What Happens When a Medicaid Recipient is Co-Owner on a Bank Account
I recently met with a potential client in his 70s who lives and takes care of his blind and elderly mother (in her 90s). The client was on Medicaid (mother was not a Medicaid recipient). The son has always had less than $2,000.00 in his bank account and needs his Medicaid for access to medical services that he would not otherwise be able to afford.
However, the mother and son had a joint bank account. Earlier in 2017, the bank account was jointly titled in mother and son’s name. More recently, the son had his name removed from the bank accounts (and remained only as a signatory). DCF found out about this and kicked him off. Why?
Danger When Medicaid Recipients Become a Joint Bank Account Holder
This is a well-intentioned mistake made all the time. The intention,like my potential client’s is usually for one person to simply pay bills when the other joint account holder cannot. The potential client was practically screaming,“I was just trying to help my blind mother live!
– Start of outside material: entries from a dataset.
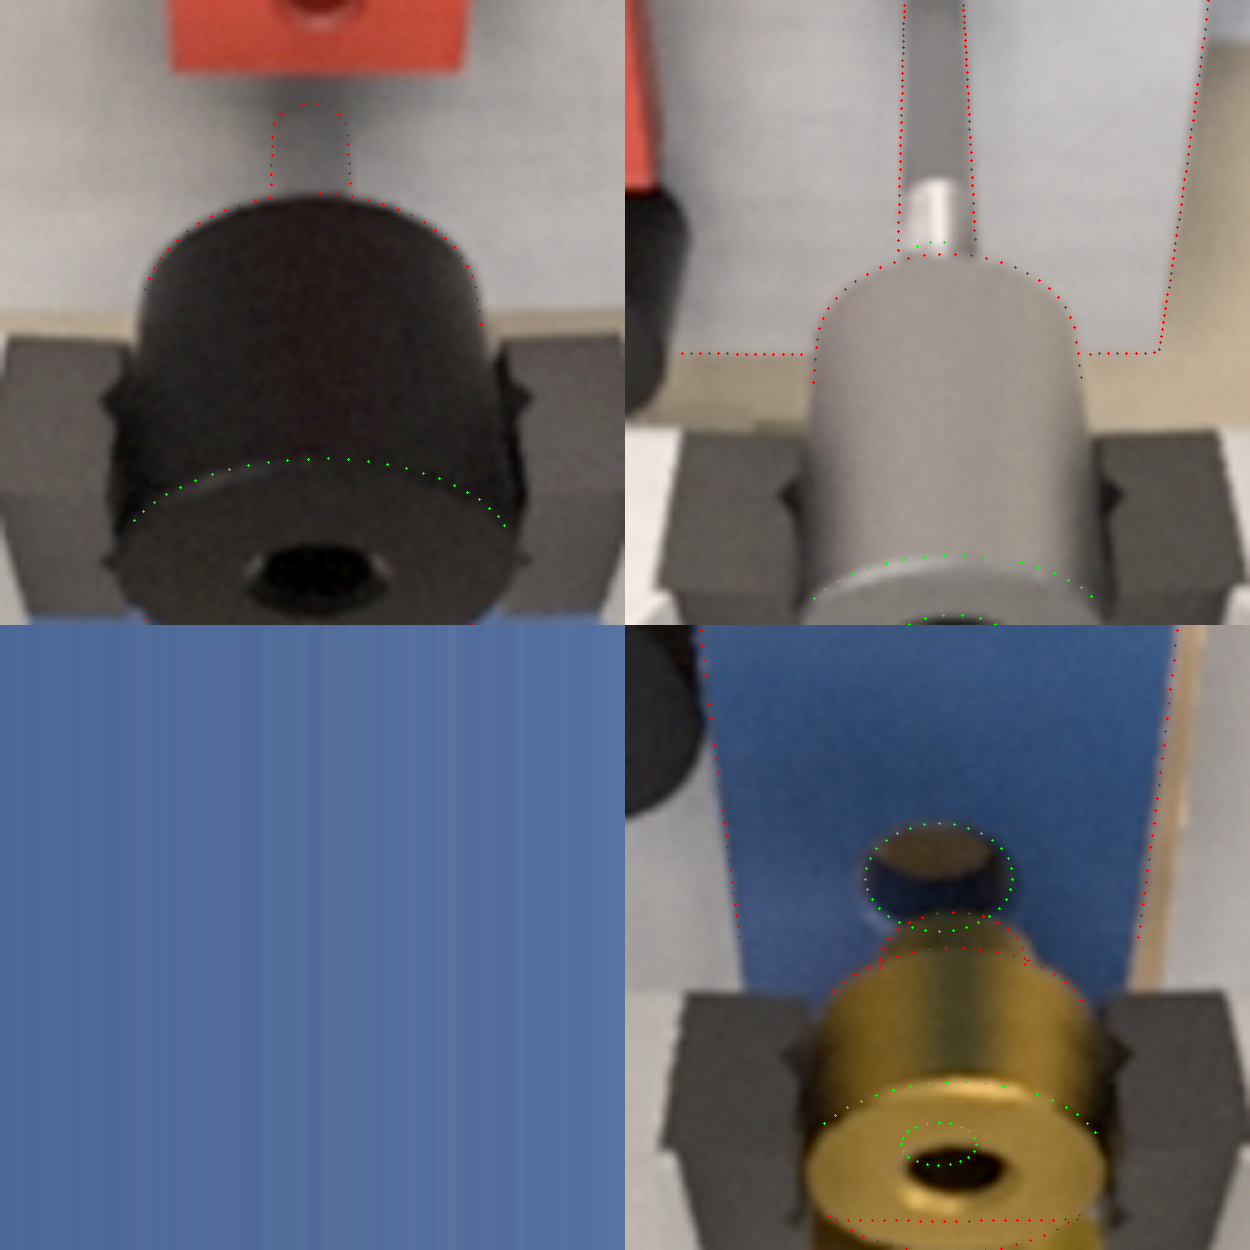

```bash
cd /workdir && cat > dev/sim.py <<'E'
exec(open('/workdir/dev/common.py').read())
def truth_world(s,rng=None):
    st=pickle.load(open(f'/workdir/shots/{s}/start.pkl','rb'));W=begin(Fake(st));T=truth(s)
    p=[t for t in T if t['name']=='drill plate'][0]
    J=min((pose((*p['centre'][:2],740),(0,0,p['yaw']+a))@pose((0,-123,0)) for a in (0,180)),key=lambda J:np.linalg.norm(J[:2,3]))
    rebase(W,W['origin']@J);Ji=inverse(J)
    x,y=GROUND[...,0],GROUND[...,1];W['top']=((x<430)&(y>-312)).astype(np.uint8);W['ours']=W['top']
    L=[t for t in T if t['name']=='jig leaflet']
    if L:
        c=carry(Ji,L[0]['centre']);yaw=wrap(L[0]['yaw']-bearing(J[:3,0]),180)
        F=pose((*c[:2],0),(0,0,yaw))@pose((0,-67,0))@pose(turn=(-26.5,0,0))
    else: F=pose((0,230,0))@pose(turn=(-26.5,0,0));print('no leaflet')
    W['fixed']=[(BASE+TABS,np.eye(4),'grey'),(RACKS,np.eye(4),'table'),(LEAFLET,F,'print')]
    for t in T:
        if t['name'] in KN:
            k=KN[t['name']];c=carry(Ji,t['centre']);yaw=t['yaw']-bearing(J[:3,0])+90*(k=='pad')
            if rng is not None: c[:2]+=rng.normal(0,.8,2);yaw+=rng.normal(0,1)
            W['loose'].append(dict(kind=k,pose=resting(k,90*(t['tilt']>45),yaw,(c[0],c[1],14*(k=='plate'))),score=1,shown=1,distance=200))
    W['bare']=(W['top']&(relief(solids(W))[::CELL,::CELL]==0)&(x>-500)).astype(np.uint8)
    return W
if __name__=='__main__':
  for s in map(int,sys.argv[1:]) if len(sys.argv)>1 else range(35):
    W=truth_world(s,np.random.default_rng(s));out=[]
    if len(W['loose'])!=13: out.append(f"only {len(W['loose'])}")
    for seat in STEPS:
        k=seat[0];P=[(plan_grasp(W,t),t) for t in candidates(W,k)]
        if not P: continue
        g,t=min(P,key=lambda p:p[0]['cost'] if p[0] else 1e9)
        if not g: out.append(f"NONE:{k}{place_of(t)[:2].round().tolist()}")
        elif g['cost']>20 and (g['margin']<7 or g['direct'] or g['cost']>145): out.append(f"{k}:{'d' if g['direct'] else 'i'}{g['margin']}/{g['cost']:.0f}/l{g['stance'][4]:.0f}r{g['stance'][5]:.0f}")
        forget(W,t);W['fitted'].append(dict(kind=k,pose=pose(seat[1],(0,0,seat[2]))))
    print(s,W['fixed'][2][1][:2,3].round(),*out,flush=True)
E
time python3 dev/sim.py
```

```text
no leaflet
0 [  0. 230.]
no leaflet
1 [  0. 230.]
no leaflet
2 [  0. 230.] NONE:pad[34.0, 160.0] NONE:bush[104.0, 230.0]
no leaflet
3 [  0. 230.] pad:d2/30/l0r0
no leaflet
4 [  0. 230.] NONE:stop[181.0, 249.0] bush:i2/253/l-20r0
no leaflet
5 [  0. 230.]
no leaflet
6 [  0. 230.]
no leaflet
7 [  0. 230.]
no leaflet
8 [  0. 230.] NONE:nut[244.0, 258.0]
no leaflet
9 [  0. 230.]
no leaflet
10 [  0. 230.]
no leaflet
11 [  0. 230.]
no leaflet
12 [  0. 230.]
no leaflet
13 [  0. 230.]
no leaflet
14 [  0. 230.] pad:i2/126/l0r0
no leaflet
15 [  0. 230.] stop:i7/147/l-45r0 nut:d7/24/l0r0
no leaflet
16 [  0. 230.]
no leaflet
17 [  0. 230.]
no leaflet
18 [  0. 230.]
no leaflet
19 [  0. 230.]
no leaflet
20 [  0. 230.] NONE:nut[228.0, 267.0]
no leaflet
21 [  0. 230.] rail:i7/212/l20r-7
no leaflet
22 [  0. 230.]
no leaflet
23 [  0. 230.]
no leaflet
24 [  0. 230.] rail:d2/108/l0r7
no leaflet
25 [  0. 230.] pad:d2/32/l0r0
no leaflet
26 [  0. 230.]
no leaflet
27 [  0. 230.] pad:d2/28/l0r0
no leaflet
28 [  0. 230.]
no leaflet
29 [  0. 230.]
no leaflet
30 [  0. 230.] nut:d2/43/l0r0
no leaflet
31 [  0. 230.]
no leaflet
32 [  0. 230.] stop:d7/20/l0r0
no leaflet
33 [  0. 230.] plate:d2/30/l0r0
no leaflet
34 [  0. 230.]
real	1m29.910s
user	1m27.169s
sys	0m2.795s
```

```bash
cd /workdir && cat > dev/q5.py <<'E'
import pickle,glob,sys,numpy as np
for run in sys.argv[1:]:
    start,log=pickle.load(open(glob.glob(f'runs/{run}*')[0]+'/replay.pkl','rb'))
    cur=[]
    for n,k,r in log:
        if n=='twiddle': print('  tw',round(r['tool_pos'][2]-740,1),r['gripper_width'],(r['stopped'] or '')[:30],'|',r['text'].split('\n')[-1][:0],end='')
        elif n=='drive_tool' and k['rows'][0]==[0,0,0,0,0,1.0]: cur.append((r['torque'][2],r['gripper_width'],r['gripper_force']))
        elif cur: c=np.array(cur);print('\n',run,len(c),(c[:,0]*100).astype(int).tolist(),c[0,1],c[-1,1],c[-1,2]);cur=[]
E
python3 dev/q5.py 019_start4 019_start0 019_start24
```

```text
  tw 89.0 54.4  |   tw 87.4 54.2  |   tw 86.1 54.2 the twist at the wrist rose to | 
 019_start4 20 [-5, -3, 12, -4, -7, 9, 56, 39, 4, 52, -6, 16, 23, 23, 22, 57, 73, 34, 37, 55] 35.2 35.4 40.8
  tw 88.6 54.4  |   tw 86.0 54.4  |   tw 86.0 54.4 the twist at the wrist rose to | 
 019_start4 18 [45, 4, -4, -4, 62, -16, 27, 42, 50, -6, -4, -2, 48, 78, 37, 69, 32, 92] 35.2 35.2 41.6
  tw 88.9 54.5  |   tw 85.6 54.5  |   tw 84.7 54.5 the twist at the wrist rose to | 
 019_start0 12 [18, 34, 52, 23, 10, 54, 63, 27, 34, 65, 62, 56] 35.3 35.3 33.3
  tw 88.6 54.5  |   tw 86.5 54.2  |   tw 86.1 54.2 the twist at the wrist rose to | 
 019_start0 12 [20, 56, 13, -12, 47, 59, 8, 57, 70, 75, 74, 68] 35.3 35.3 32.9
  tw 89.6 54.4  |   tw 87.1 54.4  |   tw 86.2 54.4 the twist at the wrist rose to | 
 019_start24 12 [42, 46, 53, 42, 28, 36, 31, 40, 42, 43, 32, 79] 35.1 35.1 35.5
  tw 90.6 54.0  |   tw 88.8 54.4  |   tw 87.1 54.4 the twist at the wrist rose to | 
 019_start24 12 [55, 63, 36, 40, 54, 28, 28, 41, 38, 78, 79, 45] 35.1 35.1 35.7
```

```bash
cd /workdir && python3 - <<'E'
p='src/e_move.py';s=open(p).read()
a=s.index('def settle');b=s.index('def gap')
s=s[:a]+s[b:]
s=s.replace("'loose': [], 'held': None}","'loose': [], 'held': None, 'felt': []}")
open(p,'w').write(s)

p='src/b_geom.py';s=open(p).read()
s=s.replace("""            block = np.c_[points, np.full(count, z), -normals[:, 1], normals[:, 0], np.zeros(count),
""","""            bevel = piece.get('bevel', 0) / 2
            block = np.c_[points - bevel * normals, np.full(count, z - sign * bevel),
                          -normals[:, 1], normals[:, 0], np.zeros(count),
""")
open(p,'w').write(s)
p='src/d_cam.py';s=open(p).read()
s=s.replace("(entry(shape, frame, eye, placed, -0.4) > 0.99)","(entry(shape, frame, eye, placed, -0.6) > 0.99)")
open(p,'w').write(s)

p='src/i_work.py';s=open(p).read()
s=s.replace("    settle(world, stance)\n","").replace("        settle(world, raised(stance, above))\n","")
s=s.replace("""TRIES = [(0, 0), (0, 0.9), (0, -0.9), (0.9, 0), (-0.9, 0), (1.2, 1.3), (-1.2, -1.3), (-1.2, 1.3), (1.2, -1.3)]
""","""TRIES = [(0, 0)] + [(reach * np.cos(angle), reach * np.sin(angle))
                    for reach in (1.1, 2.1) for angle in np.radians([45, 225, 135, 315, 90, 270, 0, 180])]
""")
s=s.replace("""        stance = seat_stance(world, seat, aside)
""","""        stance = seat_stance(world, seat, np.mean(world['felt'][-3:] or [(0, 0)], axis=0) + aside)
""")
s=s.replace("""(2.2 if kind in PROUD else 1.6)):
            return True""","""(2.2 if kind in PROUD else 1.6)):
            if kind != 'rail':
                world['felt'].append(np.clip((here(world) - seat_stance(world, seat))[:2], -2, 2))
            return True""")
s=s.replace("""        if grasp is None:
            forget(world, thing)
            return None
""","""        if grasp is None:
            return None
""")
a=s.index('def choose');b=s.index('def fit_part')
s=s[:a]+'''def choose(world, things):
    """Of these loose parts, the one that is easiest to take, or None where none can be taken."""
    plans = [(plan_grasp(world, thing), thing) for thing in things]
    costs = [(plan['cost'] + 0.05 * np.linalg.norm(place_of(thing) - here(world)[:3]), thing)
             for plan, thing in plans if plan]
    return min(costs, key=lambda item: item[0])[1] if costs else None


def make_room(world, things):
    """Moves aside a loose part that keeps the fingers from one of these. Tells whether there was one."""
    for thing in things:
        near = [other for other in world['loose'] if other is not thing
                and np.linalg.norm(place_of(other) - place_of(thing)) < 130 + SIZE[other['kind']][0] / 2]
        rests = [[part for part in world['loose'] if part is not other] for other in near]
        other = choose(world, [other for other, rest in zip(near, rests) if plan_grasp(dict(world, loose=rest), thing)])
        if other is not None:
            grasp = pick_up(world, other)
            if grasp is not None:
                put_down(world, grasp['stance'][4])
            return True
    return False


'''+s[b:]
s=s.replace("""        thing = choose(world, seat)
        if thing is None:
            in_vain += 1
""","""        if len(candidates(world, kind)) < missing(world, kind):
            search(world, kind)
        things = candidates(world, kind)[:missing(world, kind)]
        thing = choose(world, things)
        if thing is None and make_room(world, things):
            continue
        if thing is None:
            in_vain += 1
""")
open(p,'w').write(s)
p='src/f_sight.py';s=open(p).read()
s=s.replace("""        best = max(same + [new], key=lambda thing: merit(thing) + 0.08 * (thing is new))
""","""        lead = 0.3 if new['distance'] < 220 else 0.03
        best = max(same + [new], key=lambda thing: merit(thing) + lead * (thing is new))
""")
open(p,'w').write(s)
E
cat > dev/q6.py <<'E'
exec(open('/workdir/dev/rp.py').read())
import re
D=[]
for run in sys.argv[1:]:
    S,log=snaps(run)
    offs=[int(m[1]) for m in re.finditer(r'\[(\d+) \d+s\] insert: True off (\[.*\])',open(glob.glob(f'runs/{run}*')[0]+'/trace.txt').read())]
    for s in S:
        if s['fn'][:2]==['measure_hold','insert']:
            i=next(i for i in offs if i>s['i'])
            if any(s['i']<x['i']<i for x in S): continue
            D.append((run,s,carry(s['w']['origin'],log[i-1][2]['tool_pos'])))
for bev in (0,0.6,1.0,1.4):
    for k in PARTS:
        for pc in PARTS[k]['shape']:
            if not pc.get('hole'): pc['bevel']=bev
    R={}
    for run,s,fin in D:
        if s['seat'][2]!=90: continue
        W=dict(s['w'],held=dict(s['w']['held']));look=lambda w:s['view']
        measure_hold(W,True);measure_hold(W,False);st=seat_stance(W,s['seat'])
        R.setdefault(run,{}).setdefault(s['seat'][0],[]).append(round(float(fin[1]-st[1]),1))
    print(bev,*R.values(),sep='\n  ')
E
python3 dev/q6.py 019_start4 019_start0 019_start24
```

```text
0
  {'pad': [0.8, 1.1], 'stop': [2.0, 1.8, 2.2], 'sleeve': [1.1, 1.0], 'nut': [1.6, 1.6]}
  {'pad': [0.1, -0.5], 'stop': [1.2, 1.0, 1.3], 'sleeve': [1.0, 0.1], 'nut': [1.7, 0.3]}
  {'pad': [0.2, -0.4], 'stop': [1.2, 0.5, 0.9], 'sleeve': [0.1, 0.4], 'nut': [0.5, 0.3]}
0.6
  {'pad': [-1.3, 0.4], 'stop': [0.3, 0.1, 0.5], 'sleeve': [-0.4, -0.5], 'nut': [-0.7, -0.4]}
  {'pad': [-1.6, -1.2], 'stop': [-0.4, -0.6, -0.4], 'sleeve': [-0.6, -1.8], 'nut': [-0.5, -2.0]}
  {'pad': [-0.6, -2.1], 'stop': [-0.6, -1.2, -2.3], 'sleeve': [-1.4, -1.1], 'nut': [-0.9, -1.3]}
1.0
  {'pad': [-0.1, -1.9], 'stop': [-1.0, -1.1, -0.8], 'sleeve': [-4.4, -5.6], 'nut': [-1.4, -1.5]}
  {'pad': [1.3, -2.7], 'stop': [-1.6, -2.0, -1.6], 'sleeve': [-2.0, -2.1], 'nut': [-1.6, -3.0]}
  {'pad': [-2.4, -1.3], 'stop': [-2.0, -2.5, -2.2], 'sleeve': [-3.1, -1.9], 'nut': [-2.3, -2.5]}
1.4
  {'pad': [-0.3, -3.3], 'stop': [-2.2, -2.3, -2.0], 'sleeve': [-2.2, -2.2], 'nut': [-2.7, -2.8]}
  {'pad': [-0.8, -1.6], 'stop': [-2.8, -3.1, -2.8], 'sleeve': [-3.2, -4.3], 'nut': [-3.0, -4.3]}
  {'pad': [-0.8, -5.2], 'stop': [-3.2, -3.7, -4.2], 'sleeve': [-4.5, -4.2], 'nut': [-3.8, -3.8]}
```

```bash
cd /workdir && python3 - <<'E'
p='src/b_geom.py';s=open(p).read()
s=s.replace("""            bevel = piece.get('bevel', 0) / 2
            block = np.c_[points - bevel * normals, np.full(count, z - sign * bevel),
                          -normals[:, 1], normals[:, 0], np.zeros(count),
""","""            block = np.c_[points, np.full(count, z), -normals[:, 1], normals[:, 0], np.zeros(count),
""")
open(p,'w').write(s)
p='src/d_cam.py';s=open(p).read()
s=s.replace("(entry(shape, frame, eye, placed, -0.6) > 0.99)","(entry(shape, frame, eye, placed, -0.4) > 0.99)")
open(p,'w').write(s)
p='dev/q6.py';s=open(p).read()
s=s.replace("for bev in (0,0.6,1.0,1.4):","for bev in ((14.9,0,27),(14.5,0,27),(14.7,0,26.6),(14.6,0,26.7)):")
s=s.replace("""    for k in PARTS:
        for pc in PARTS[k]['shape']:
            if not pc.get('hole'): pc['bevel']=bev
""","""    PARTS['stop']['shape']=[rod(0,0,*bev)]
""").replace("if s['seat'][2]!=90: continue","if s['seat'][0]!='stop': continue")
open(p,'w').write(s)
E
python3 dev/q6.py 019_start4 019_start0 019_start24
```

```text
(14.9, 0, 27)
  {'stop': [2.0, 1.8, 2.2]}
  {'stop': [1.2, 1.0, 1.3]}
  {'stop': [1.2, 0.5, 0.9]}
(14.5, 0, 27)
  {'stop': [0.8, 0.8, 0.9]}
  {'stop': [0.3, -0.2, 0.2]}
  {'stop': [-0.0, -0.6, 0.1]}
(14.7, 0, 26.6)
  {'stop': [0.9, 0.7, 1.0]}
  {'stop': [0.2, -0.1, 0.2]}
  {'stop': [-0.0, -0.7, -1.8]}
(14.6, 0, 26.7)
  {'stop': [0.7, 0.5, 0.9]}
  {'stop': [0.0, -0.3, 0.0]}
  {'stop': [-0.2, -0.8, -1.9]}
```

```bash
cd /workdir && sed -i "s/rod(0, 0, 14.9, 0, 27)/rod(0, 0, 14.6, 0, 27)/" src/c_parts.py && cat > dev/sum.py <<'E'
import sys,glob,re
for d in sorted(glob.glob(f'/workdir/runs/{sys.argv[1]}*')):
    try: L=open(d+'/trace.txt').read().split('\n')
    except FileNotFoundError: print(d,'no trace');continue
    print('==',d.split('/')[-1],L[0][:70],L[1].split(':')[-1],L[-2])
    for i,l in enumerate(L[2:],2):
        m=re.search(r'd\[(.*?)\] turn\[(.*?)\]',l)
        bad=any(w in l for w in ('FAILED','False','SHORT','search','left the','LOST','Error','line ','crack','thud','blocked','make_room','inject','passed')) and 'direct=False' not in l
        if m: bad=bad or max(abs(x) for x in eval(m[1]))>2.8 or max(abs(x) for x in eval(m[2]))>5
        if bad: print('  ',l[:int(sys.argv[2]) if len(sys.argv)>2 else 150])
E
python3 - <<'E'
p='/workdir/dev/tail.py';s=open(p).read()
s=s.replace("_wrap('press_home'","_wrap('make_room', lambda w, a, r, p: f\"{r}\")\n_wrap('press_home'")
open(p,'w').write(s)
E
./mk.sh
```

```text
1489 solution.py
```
The nurse needs to be paid,her electric bill needs to be paid, she can’t do it herself!!” However, the Florida Medicaid (ESS Policy Manual) section 1640.0301 explains that when an individual joint account holder has unrestricted access to the funds in the account,Medicaid must presume all the funds in the account are owned by the individual (if two or more Medicaid recipients or applicants hold a joint account, Medicaid will divide and assign the funds equally).
So, regardless of the intentions of my potential client, he didn't realize that DCF is required to presume that he had full access to the joint bank accounts with his mother.
But 1640.0302.01 states that DCF, “must allow the [Medicaid recipient]to submit evidence to challenge this presumption.”
How to Prove to Medicaid that Assets in a Joint Bank Account are not the Medicaid Recipient’s
1640.0302.04 of the Florida Medicaid ESS policy manual instructs the joint-account holder how to prove to DCF that the funds belong to someone else(i.e. the other account holder) and should not be counted against the Medicaid recipient. The Medicaid recipient should provide to DCF written statements and corroborating evidence from the bank (or other financial institution):
- The reason for establishing joint ownership of the bank account in question. In my potential client’s case it was because his mother was elderly, frail, blind and incapable of paying bills herself.
- Whose funds were deposited into the account? In this case, the Medicaid recipient’s (MR) mother’s assets and income were placed into the account in question. The MR never put his own income or assets in the account. If he did, he would have the burden of proving which portion of the funds were his, and which portion belong to his mother.
- Who made withdrawals from the account and how withdrawals were spent. In our case, the MR withdrew the funds but only to pay for services and expenses to benefit the MR’s mother (e.g. her home health aide). Usually the checks were made out directly to the mother’s service provider, or to pay her electric/cable bill, etc…
I instructed the MR to print out prior bank statements and copies of checks/bills to match withdrawals with Mom’s bills paid. You want to “connect the dots” as much as possible for the Medicaid examiner or caseworker.
The MR, if possible, should provide a written statement from the joint-bank-account owner explaining their understanding of the arrangement and why the MR is a joint owner. If the other account holder is cognitively impaired and unable to write or attest to such a letter, then obviously this step would be impossible.
1640.0302.05 then states, after proof is received, if the evidence supports the claim that someone other than the Medicaid recipient owns the asset (and do not belong to the Medicaid recipient), that the funds were not used to meet the MR’s needs (i.e. inthe subject case, that the MR did not use any of the money for his own use and benefit, only to pay for items, services bills for his mother alone).
If this can be done successfully, then the MR should remove his name from the account so he no longer has access to the funds, and submit documentation of the original and revised account records showing his name has been removed as joint bank account owner.
The moral of this story is to, avoid having to hire a Medicaid lawyer or going through the hassle of having to prove your case to your Medicaid case worker, make sure that your assets are completely separate. If you, as a Medicaid recipient, need to assist someone with paying their bills - you can still do so through a good power of attorney or being a name attorney in fact on the bank account (but not a co-owner).